By Kaylee Chan | Editor in Chief

   In one of the most iconic scenes in cinematic history, an improbably giant ape climbs the Empire State Building and pounds on his chest over the city skyline during the famous 1933 movie “King Kong”. Back in the 1930s, there was no computer-generated animation, and a hand-drawn cartoon could not adequately portray realism. In order to capture the famous monster’s rampage as audiences know it now, King Kong was animated through the process of stop-motion— an art form with a rich history that remains charming for viewers today.

   Stop-motion was already an established animation medium decades before the creation of “King Kong”. While it is difficult to pinpoint its origins, the directors claiming to be the first to use stop-motion in a movie were animators James Stuart Blackton and Albert Edward Smith, who created the movie “The Humpty Dumpty Circus” in 1898. While the film is now lost, it is known that they animated wooden toy dolls, according to The Wrap.

   In the early 1900s silent film era, stop-motion was used both in combination with live action like in the 1907 horror movie “The Haunted Hotel” or on its own such as “The Cameraman’s Revenge”, a 1912 Russian short film by Władysław Starewicz that was just one in a series starring insect puppets made from real dead bugs, according to Vox. Though largely forgotten in modern times, his solo-made films cemented him as a pioneer in early animation.

   The next few decades continued the stop-motion trend, with Willie O’Brian’s memorable animation work in “King Kong” giving stop-motion increased prominence in mainstream media.

   Stop-motion movies adapted to color as color film reached local theaters in the 1950s. Claymation, the act of animating figures created from clay, helped cement this change. In 1955, the abstract green clay figure of Gumby charmed audiences in “The Gumby Show”, which went on for over three decades.

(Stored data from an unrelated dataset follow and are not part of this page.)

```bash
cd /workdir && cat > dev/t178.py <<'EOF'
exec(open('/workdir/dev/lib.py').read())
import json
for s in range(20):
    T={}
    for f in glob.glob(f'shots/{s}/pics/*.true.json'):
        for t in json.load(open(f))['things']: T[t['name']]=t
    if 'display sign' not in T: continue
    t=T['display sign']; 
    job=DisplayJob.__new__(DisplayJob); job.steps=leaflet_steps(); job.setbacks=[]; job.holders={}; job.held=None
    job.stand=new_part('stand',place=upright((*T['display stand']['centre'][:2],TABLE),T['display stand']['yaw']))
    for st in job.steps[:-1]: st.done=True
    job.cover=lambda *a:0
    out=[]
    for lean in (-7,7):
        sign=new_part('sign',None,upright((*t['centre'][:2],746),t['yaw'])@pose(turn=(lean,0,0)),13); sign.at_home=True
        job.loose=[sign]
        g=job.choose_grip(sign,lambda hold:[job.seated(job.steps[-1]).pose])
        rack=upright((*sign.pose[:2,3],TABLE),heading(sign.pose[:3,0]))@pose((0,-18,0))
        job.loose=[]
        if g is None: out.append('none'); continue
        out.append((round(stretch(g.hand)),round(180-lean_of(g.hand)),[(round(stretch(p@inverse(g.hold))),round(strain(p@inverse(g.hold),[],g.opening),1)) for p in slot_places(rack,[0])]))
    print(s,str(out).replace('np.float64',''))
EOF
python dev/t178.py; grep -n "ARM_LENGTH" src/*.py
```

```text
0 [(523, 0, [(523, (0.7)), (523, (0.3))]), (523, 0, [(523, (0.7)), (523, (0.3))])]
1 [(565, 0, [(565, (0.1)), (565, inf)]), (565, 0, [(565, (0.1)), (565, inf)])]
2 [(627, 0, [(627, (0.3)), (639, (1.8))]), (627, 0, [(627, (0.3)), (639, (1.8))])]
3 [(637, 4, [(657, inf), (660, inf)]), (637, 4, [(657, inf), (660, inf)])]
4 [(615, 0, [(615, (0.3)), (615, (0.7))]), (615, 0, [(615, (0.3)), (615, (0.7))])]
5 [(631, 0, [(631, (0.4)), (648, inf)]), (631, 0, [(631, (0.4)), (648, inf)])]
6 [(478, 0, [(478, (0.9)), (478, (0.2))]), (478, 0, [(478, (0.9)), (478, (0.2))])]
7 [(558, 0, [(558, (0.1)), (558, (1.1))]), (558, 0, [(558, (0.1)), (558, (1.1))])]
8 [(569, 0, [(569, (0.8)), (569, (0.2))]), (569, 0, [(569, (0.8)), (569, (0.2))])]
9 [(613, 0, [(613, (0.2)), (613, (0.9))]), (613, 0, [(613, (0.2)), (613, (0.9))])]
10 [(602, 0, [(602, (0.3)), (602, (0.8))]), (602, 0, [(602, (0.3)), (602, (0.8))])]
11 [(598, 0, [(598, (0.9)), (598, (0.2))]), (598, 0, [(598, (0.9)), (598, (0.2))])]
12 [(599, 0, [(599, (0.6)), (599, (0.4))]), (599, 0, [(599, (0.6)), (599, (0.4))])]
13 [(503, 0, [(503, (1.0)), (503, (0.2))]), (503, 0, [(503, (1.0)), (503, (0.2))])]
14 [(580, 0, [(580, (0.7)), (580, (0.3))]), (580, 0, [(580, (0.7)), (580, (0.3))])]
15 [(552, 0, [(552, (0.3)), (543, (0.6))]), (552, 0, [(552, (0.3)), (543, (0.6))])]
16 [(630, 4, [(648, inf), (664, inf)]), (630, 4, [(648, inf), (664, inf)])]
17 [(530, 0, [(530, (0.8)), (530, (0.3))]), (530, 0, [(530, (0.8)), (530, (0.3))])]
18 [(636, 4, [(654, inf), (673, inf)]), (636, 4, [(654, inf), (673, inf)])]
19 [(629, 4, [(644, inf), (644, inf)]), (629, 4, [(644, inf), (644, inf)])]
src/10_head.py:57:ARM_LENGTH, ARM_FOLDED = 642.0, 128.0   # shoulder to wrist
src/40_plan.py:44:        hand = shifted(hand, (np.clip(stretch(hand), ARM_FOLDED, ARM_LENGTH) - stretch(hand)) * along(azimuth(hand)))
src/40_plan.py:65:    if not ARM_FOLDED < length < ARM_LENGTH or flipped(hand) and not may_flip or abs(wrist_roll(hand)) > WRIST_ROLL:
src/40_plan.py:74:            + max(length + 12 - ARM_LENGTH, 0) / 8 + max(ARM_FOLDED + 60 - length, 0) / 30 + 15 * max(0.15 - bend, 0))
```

   “The Gumby Show” doubled as one of stop-motion’s first forays into children’s animation, along with the 1964 movie “Rudolph the Red-Nosed Reindeer”, now a cornerstone of Christmas television specials.

   The versatility of stop-motion only grew more varied as animation technology advanced near the turn of the century. Henry Selick’s “The Nightmare Before Christmas” gained a cult following for its inventive use of stop-motion, and was the first animated movie to be nominated for the Academy Award for Best Visual Effects.

   Stop-motion also gained commercial success, with the 2000 Aardman Animations movie “Chicken Run” earning over $224 million.

   Despite the increasing prevalence of computer-generated imagery in recent media, stop-motion animation is far from dead.

   The medium has recently attracted renowned filmmakers such as Guillermo del Toro, who employed stop-motion in directing Disney’s new Pinocchio reboot, set for Netflix release on Dec. 9.

   Most recently, the claymation film “Wendell & Wild” hit theaters on Oct. 25 to positive reviews. It joins a line of other notable stop-motion works by Selick, who, along with “The Nightmare Before Christmas”, also directed “Coraline” and “James and the Giant Peach”.

   Even as the landscape of film adapts to advancing technology and experimentation, stop-motion animation will continue to have a valuable place in filmmaking. The act of giving life to physical props creates a sense of eye-catching realism in the film that cannot be replicated with computer graphics.

   Many of the most beloved and memorable movies and shows are owed to this unique animation style, and many more stop-motion classics are sure to be created in the years to come.